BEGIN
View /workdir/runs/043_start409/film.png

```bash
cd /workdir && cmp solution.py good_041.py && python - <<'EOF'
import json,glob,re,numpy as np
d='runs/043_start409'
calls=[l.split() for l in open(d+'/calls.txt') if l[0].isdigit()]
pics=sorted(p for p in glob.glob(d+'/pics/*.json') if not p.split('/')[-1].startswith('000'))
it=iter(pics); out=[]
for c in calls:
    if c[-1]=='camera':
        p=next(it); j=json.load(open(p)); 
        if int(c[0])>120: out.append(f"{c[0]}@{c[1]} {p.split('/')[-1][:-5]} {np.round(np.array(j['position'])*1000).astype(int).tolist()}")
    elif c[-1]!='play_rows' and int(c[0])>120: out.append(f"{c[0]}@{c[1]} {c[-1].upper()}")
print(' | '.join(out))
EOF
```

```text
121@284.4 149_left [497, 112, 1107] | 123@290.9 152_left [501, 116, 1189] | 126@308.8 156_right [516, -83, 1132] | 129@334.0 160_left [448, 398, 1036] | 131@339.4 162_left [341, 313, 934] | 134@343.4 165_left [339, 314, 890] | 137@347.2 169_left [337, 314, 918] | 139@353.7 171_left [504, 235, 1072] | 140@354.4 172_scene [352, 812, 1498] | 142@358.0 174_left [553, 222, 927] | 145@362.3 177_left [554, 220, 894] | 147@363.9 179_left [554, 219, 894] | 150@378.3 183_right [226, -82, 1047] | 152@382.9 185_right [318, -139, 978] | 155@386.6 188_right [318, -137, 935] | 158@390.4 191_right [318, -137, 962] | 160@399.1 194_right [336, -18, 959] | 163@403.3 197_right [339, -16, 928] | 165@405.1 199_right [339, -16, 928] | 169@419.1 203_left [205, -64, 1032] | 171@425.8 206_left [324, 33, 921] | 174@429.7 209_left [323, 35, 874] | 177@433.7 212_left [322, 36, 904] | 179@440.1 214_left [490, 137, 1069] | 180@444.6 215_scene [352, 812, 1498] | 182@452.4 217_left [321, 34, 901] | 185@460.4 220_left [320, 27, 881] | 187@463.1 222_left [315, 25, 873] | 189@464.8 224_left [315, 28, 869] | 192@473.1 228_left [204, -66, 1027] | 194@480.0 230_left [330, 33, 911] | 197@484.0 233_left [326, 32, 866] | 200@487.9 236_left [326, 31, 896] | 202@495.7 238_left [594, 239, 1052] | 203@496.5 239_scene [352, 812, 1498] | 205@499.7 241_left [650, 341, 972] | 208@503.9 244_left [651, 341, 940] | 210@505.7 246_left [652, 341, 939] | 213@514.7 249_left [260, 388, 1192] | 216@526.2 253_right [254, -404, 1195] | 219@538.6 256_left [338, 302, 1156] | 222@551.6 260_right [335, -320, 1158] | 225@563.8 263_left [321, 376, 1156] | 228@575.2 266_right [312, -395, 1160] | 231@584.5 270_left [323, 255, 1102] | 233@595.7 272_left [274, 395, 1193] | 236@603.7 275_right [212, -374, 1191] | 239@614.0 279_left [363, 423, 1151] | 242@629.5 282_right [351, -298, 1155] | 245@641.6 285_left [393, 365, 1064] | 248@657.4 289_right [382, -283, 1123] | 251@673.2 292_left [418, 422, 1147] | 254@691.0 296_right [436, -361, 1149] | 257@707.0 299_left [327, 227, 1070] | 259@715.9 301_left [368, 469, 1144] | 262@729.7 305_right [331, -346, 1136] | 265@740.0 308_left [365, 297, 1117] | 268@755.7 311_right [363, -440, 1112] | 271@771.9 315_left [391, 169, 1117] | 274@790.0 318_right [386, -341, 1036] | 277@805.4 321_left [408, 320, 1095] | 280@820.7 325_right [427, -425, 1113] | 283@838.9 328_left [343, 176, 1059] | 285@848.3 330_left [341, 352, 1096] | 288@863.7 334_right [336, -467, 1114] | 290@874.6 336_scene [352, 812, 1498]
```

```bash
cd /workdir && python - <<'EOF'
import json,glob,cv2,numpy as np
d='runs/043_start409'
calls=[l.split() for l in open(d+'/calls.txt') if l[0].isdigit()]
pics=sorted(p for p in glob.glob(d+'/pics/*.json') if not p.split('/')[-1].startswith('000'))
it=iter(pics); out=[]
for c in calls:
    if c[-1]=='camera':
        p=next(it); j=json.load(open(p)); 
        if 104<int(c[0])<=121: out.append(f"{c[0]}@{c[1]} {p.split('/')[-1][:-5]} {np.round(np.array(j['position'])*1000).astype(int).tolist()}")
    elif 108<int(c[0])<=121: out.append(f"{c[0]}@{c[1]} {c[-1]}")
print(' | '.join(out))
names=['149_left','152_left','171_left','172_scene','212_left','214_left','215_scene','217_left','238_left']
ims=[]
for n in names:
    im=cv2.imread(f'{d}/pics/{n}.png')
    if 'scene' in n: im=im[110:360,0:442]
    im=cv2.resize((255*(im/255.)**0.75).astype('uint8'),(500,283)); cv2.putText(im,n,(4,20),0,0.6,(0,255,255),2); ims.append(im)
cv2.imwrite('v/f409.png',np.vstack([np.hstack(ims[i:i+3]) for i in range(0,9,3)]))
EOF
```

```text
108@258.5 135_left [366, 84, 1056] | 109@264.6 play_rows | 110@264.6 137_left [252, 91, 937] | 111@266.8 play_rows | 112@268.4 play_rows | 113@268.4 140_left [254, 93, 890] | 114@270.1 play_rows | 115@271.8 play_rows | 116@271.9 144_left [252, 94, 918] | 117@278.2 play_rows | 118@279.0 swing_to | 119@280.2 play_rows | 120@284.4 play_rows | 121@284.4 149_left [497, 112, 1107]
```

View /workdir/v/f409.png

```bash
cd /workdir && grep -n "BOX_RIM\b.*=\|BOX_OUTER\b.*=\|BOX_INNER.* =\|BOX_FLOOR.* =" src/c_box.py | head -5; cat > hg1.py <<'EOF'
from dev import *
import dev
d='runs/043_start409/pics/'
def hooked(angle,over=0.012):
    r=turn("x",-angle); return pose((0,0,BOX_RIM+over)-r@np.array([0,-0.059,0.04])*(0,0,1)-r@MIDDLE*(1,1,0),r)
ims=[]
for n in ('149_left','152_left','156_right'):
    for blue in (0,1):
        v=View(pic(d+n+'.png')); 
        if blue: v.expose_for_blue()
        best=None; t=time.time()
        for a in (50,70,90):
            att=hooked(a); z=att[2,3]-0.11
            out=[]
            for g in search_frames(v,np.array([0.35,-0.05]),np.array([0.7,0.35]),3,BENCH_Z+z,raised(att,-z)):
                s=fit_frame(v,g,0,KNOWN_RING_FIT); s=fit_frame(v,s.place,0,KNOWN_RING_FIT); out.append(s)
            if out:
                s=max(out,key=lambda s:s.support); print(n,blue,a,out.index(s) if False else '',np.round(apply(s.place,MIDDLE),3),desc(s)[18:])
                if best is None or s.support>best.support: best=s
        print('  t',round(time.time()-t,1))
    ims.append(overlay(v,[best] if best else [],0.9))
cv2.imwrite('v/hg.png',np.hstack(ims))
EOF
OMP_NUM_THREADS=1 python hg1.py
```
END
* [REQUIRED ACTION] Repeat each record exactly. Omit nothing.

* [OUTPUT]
View /workdir/runs/043_start409/film.png

```bash
cd /workdir && cmp solution.py good_041.py && python - <<'EOF'
import json,glob,re,numpy as np
d='runs/043_start409'
calls=[l.split() for l in open(d+'/calls.txt') if l[0].isdigit()]
pics=sorted(p for p in glob.glob(d+'/pics/*.json') if not p.split('/')[-1].startswith('000'))
it=iter(pics); out=[]
for c in calls:
    if c[-1]=='camera':
        p=next(it); j=json.load(open(p)); 
        if int(c[0])>120: out.append(f"{c[0]}@{c[1]} {p.split('/')[-1][:-5]} {np.round(np.array(j['position'])*1000).astype(int).tolist()}")
    elif c[-1]!='play_rows' and int(c[0])>120: out.append(f"{c[0]}@{c[1]} {c[-1].upper()}")
print(' | '.join(out))
EOF
```

```text
121@284.4 149_left [497, 112, 1107] | 123@290.9 152_left [501, 116, 1189] | 126@308.8 156_right [516, -83, 1132] | 129@334.0 160_left [448, 398, 1036] | 131@339.4 162_left [341, 313, 934] | 134@343.4 165_left [339, 314, 890] | 137@347.2 169_left [337, 314, 918] | 139@353.7 171_left [504, 235, 1072] | 140@354.4 172_scene [352, 812, 1498] | 142@358.0 174_left [553, 222, 927] | 145@362.3 177_left [554, 220, 894] | 147@363.9 179_left [554, 219, 894] | 150@378.3 183_right [226, -82, 1047] | 152@382.9 185_right [318, -139, 978] | 155@386.6 188_right [318, -137, 935] | 158@390.4 191_right [318, -137, 962] | 160@399.1 194_right [336, -18, 959] | 163@403.3 197_right [339, -16, 928] | 165@405.1 199_right [339, -16, 928] | 169@419.1 203_left [205, -64, 1032] | 171@425.8 206_left [324, 33, 921] | 174@429.7 209_left [323, 35, 874] | 177@433.7 212_left [322, 36, 904] | 179@440.1 214_left [490, 137, 1069] | 180@444.6 215_scene [352, 812, 1498] | 182@452.4 217_left [321, 34, 901] | 185@460.4 220_left [320, 27, 881] | 187@463.1 222_left [315, 25, 873] | 189@464.8 224_left [315, 28, 869] | 192@473.1 228_left [204, -66, 1027] | 194@480.0 230_left [330, 33, 911] | 197@484.0 233_left [326, 32, 866] | 200@487.9 236_left [326, 31, 896] | 202@495.7 238_left [594, 239, 1052] | 203@496.5 239_scene [352, 812, 1498] | 205@499.7 241_left [650, 341, 972] | 208@503.9 244_left [651, 341, 940] | 210@505.7 246_left [652, 341, 939] | 213@514.7 249_left [260, 388, 1192] | 216@526.2 253_right [254, -404, 1195] | 219@538.6 256_left [338, 302, 1156] | 222@551.6 260_right [335, -320, 1158] | 225@563.8 263_left [321, 376, 1156] | 228@575.2 266_right [312, -395, 1160] | 231@584.5 270_left [323, 255, 1102] | 233@595.7 272_left [274, 395, 1193] | 236@603.7 275_right [212, -374, 1191] | 239@614.0 279_left [363, 423, 1151] | 242@629.5 282_right [351, -298, 1155] | 245@641.6 285_left [393, 365, 1064] | 248@657.4 289_right [382, -283, 1123] | 251@673.2 292_left [418, 422, 1147] | 254@691.0 296_right [436, -361, 1149] | 257@707.0 299_left [327, 227, 1070] | 259@715.9 301_left [368, 469, 1144] | 262@729.7 305_right [331, -346, 1136] | 265@740.0 308_left [365, 297, 1117] | 268@755.7 311_right [363, -440, 1112] | 271@771.9 315_left [391, 169, 1117] | 274@790.0 318_right [386, -341, 1036] | 277@805.4 321_left [408, 320, 1095] | 280@820.7 325_right [427, -425, 1113] | 283@838.9 328_left [343, 176, 1059] | 285@848.3 330_left [341, 352, 1096] | 288@863.7 334_right [336, -467, 1114] | 290@874.6 336_scene [352, 812, 1498]
```

```bash
cd /workdir && python - <<'EOF'
import json,glob,cv2,numpy as np
d='runs/043_start409'
calls=[l.split() for l in open(d+'/calls.txt') if l[0].isdigit()]
pics=sorted(p for p in glob.glob(d+'/pics/*.json') if not p.split('/')[-1].startswith('000'))
it=iter(pics); out=[]
for c in calls:
    if c[-1]=='camera':
        p=next(it); j=json.load(open(p)); 
        if 104<int(c[0])<=121: out.append(f"{c[0]}@{c[1]} {p.split('/')[-1][:-5]} {np.round(np.array(j['position'])*1000).astype(int).tolist()}")
    elif 108<int(c[0])<=121: out.append(f"{c[0]}@{c[1]} {c[-1]}")
print(' | '.join(out))
names=['149_left','152_left','171_left','172_scene','212_left','214_left','215_scene','217_left','238_left']
ims=[]
for n in names:
    im=cv2.imread(f'{d}/pics/{n}.png')
    if 'scene' in n: im=im[110:360,0:442]
    im=cv2.resize((255*(im/255.)**0.75).astype('uint8'),(500,283)); cv2.putText(im,n,(4,20),0,0.6,(0,255,255),2); ims.append(im)
cv2.imwrite('v/f409.png',np.vstack([np.hstack(ims[i:i+3]) for i in range(0,9,3)]))
EOF
```

```text
108@258.5 135_left [366, 84, 1056] | 109@264.6 play_rows | 110@264.6 137_left [252, 91, 937] | 111@266.8 play_rows | 112@268.4 play_rows | 113@268.4 140_left [254, 93, 890] | 114@270.1 play_rows | 115@271.8 play_rows | 116@271.9 144_left [252, 94, 918] | 117@278.2 play_rows | 118@279.0 swing_to | 119@280.2 play_rows | 120@284.4 play_rows | 121@284.4 149_left [497, 112, 1107]
```

View /workdir/v/f409.png

```bash
cd /workdir && grep -n "BOX_RIM\b.*=\|BOX_OUTER\b.*=\|BOX_INNER.* =\|BOX_FLOOR.* =" src/c_box.py | head -5; cat > hg1.py <<'EOF'
from dev import *
import dev
d='runs/043_start409/pics/'
def hooked(angle,over=0.012):
    r=turn("x",-angle); return pose((0,0,BOX_RIM+over)-r@np.array([0,-0.059,0.04])*(0,0,1)-r@MIDDLE*(1,1,0),r)
ims=[]
for n in ('149_left','152_left','156_right'):
    for blue in (0,1):
        v=View(pic(d+n+'.png')); 
        if blue: v.expose_for_blue()
        best=None; t=time.time()
        for a in (50,70,90):
            att=hooked(a); z=att[2,3]-0.11
            out=[]
            for g in search_frames(v,np.array([0.35,-0.05]),np.array([0.7,0.35]),3,BENCH_Z+z,raised(att,-z)):
                s=fit_frame(v,g,0,KNOWN_RING_FIT); s=fit_frame(v,s.place,0,KNOWN_RING_FIT); out.append(s)
            if out:
                s=max(out,key=lambda s:s.support); print(n,blue,a,out.index(s) if False else '',np.round(apply(s.place,MIDDLE),3),desc(s)[18:])
                if best is None or s.support>best.support: best=s
        print('  t',round(time.time()-t,1))
    ims.append(overlay(v,[best] if best else [],0.9))
cv2.imwrite('v/hg.png',np.hstack(ims))
EOF
OMP_NUM_THREADS=1 python hg1.py
```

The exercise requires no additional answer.